Cabrera was appointed by the court in an earlier phase of the trial, but he performed no work and at no time has Chevron paid Cabrera for anything. On the contrary, the plaintiffs paid Cabrera more than $200,000 for his subsequent work.
Chevron has repeatedly and unwaveringly questioned Cabrera’s qualifications since his original involvement in the case, has opposed his report, and has repeatedly told the court that his damages assessment is without basis, is biased, and was developed with and co-written by the plaintiffs. At no time has Chevron ever “thought highly of Cabrera’s qualifications” to be an expert in this case.
“The fact Cabrera’s company is qualified to bid on clean-up contracts offered by Ecuador’s state-owned oil company is irrelevant.
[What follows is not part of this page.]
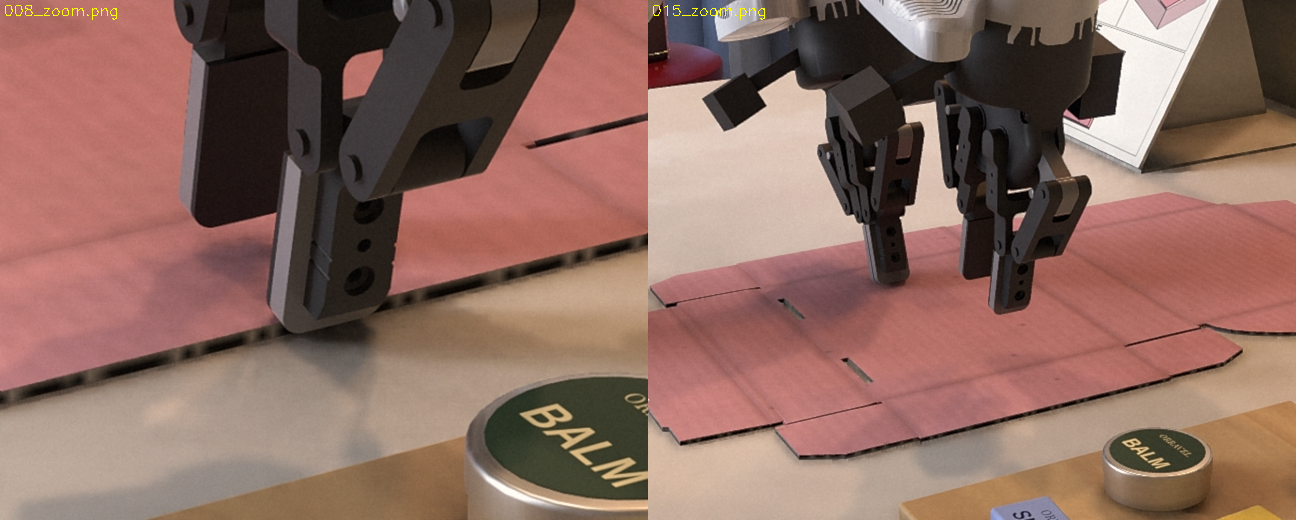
That company, Petroecuador, is not a party to the case against Chevron and would have no role in any eventual cleanup.”
This is factually incorrect.
Petroecuador was the majority partner in the consortium and is responsible for every site in question. Moreover, no remediation work in the oil producing region could occur without Petroecuador’s active involvement, participation, and authorization. Simply put, nothing could happen in Petroecuador’s oil fields, including a remediation ordered by the court, without Petroecuador.
Meanwhile, the government of Ecuador has already acknowledged that it expects to participate in any prospective remediation work. At a September 2009 press conference, Ecuador’s Prosecutor General, Washington Pesantez said, “Although I don’t have the exact figures, 10 percent would go to the plaintiffs if Chevron is found guilty; 90 percent would be delivered to the State for remediation or bio-remediation activities that would serve to correct biologic and chemical mechanisms…”
In addition, “the fact Cabrera’s company is qualified to bid on clean-up contracts offered by” Petroecuador is extremely relevant: — Cabrera’s report attempts at every turn to exonerate Petroecuador for 20 years of sloppy practices. In his report Cabrera exonerates Petroecuador of the current environmental conditions in the region, grossly inflates the scope of remediation and costs of the work, and even calls on the court to award $375 million to upgrade Petroecuador’s infrastructure. Cabrera’s company’s registration to do work for Petroecuador provides the perfect incentive for Cabrera to go to such absurd lengths to lavish benefits on Petroecuador in his report, and the perfect opportunity for Petroecuador to return the favor.
“Cabrera by virtue of his role in the case would be barred from having a role in a future clean-up.”
This statement is inherently contradictory and is made without any factual support. First the Amazon Defense Front says there is no conflict at all, and then it says that Cabrera does indeed have a conflict of interest. His financial stake in remediation explains why Cabrera, on at least ten different occasions, concealed from the court his conflict of interest — a violation of Ecuador law. Accordingly, Cabrera’s report should be rejected and Cabrera’s connection to Petroecuador should be investigated.
Chevron has consistently argued that it is not getting a fair trial in Ecuador. Evidence presented to the court shows Texaco Petroleum’s remediation was thorough and complete. Amazon Defense Front has teamed up with the government of Ecuador to try to shift the liability of Petroecuador to Chevron by pressuring the company into an unjust settlement using a biased and improperly influenced court and a partisan and unqualified “independent” analyst.